WHO says polio drive must push on despite Pakistan setbacks

Jan 3, 2013 (CIDRAP News) – In the wake of recent killings of polio vaccinators in Pakistan, some questions are being raised about the all-out push to eradicate polio, but the World Health Organization (WHO) says the world can't afford to back off on the eradication drive now.

"We've never had so few cases or such a small footprint of the virus, so we know this opportunity is not going to come back," Sona Bari, the WHO's polio eradication spokesperson, told CIDRAP News. "We've never been here before. It's now or never."

With the dawn of 2013, the global eradication campaign missed its latest official goal of eradicating polio by the end of 2012. That milestone came shortly after the killing of nine polio workers in Pakistan a few days before Christmas. Yesterday seven Pakistani aid workers were shot in an attack that some said may have been aimed at the anti-polio drive.

Polio vaccination efforts in Pakistan fell under suspicion in 2011 after the CIA used a fake hepatitis vaccination drive in its effort to track down Osama bin Laden. The Taliban and other militant groups are suspected to have perpetrated the recent attacks.

In part because of these developments, one expert contacted by CIDRAP News expressed doubt about moving forward with the eradication drive, while others echoed the WHO's sentiments about the need to push forward.

Pakistan is one of three countries in which polio remains endemic, along with Nigeria and Afghanistan. The global tally of wild poliovirus cases in 2012 is 215, well below the 650 reported in 2011 and 1,352 in 2010, according to the Global Polio Eradication Initiative (GPEI). The 2012 number may rise to some degree, however, as remaining patient samples collected in 2012 are tested.

The latest GPEI update shows that Pakistan had 57 and Afghanistan had 35 wild poliovirus cases in 2012. Nigeria, the only country where cases increased in 2012, had 118.

Those numbers are tiny in comparison with the annual tally of about 350,000 cases when the eradication drive was launched in 1988. But polio has proved very difficult to stamp out, for a variety of reasons, and the projected eradication date has been moved back repeatedly.

Bari said the WHO is now looking at 2014 as the new target for eradicating the disease. "The eradication endgame strategy going to the [WHO] Executive Board in January aims for stopping polio transmission by the end of 2014," she said.

Last May the GPEI released an emergency action plan to stop polio in the three remaining countries where it is entrenched. The group, a project led by the WHO, Rotary International, the US Centers for Disease Control and Prevention (CDC), and the United Nations Children's Fund, said the eradication drive was at a tipping point.

Questioning the campaign
Given the high cost of polio eradication and the drain on other global health efforts, questions have been raised before about whether the campaign should continue.

One veteran global health campaigner who now questions the all-out eradication effort is D.A. Henderson, MD, MPH, who led the successful drive to eradicate smallpox in the 1970s. He cited concerns much broader than just the recent shootings in Pakistan. He is a distinguished scholar at the Center for Biosecurity at the University of Pittsburgh Medical Center and a professor of public health and medicine at the University of Pittsburgh.

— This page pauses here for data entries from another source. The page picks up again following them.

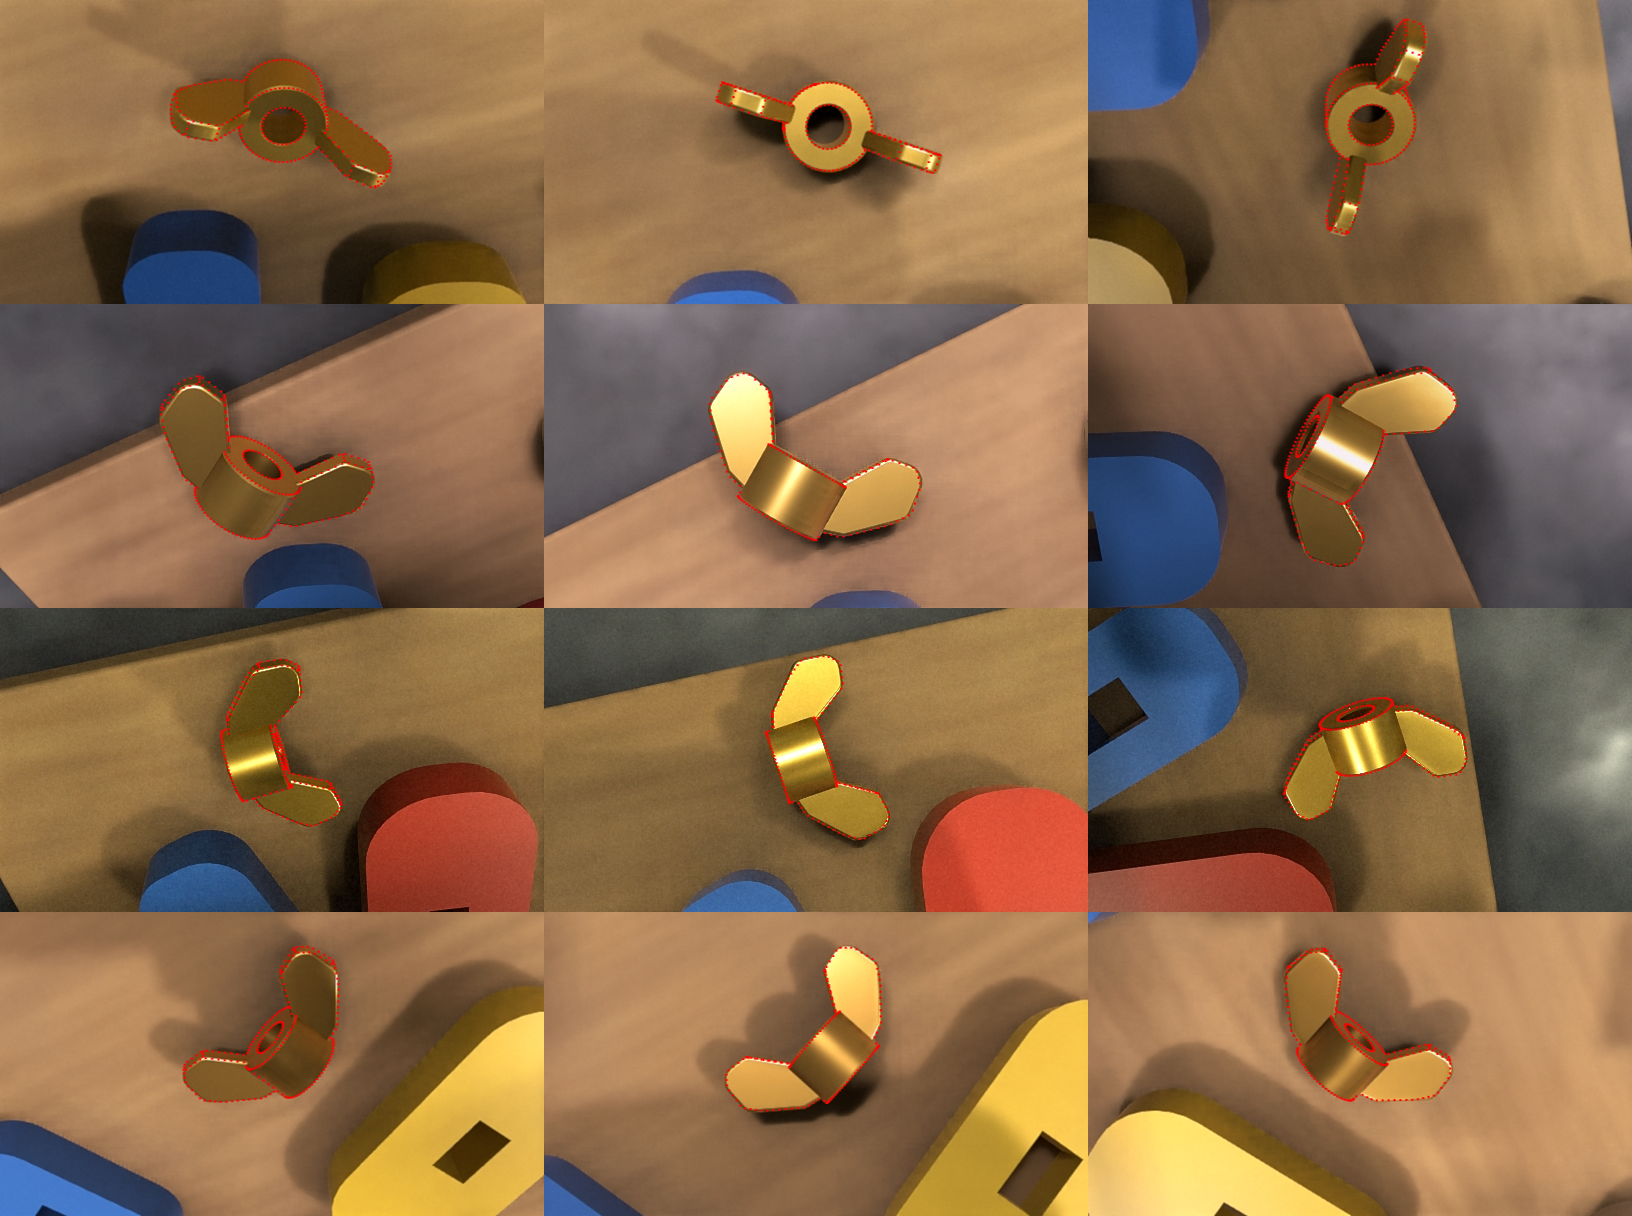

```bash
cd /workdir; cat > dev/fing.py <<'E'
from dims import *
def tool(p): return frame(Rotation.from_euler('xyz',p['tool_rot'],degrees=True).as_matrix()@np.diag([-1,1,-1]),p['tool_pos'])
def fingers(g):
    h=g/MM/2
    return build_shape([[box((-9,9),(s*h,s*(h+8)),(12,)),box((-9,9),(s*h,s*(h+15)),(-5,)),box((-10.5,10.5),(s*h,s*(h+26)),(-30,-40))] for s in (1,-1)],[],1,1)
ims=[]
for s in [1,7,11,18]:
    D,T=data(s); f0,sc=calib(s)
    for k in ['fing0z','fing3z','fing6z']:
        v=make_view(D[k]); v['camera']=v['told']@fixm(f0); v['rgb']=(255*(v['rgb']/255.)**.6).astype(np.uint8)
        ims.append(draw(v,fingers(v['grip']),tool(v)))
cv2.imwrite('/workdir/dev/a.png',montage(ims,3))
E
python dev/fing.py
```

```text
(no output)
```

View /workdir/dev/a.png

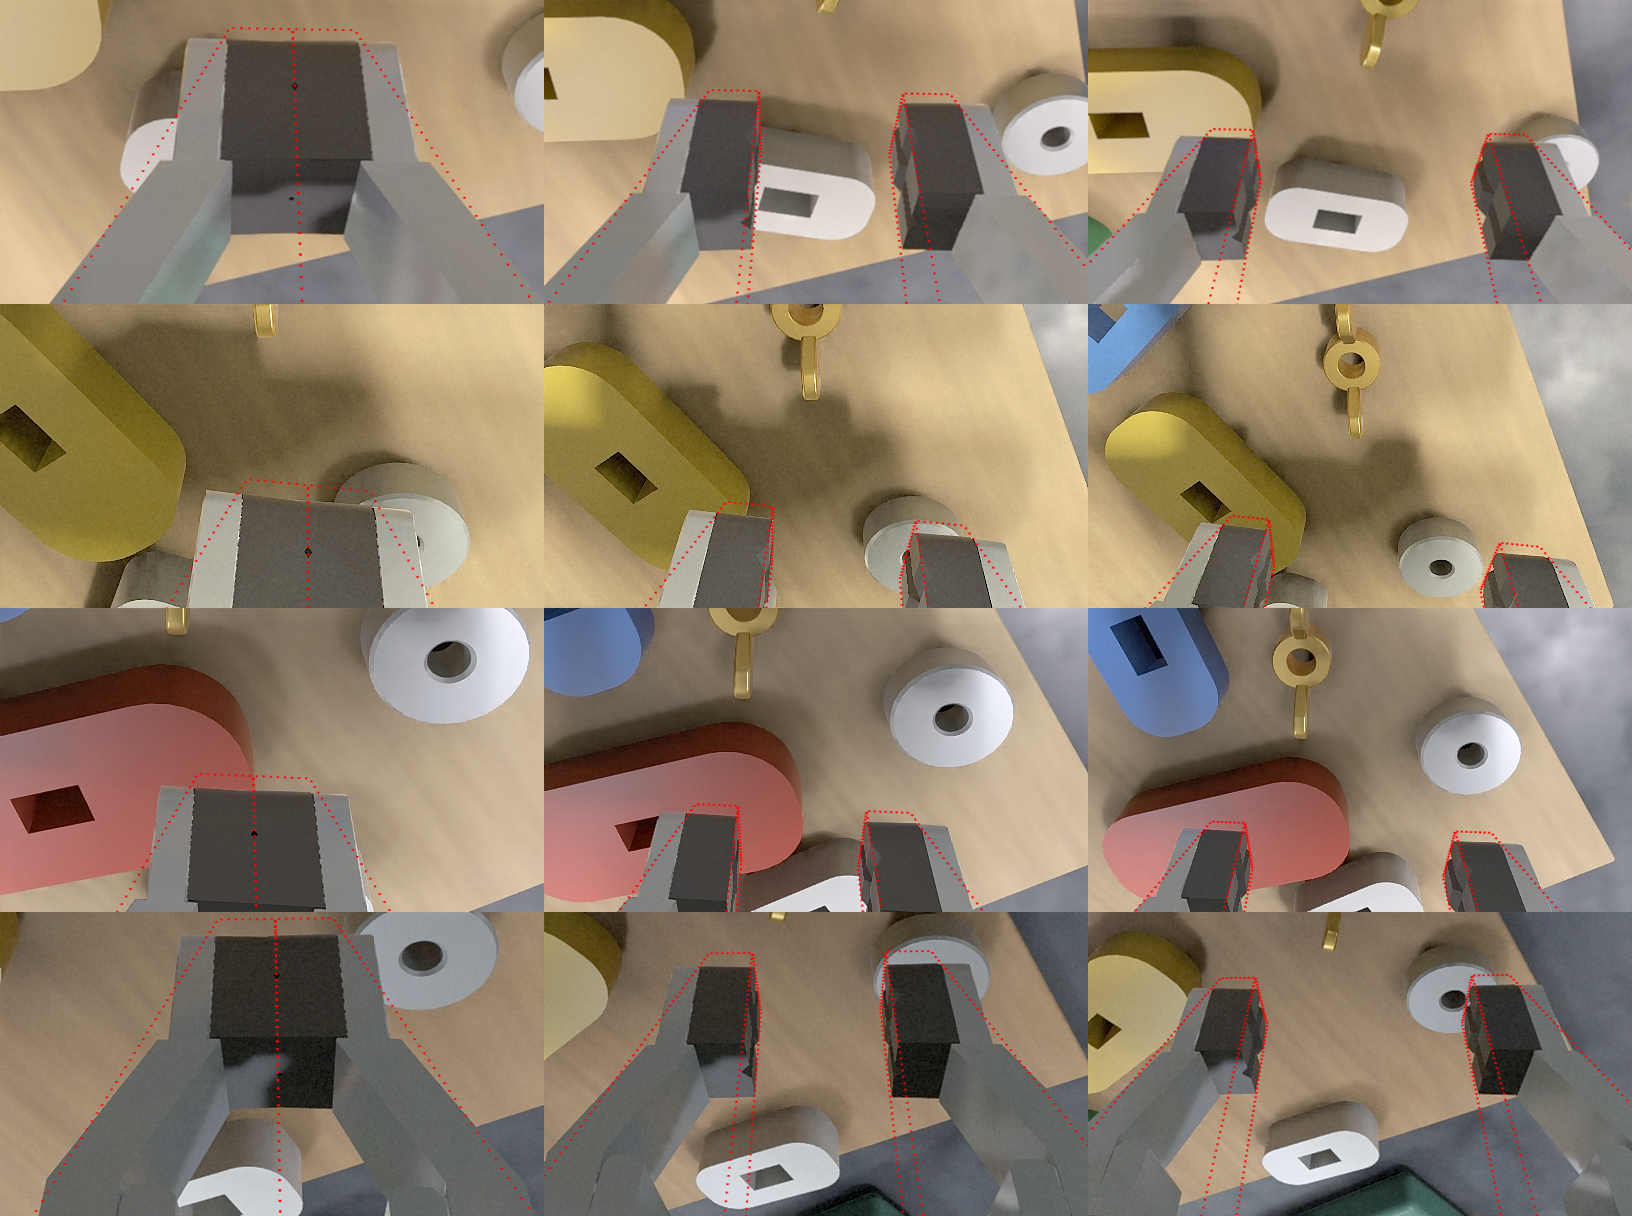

Henderson had long been a skeptic of the eradication effort, but he said that 2 years ago he changed his position and applauded it in view of new strategies adopted and a "flood" of new resources provided. Those included the Independent Monitoring Board (an external auditing group), participation by Bill Gates, and many commitments by national and international officials.

At that time, he said in e-mailed comments to CIDRAP News, he thought it reasonably likely that transmission of wild poliovirus could be stopped at least by the end of 2013.

Now the campaign is at "an extremely critical stage," with Dec 31 having marked the original eradication target date for the third of the WHO's all-out 3- to 4-year campaigns to stop wild poliovirus, Henderson said. He noted that international funding of the program now tops $1 billion a year.

He acknowledged India's success in eliminating wild polio strains in 2012. "However, continuing failures in very different, very large areas of countries on two different continents despite all that is being invested is ipso facto evidence that the time has come to accept the fact that even with the optimum in resources, tools and support that can reasonably be provided, eradication is not possible at this time," he wrote.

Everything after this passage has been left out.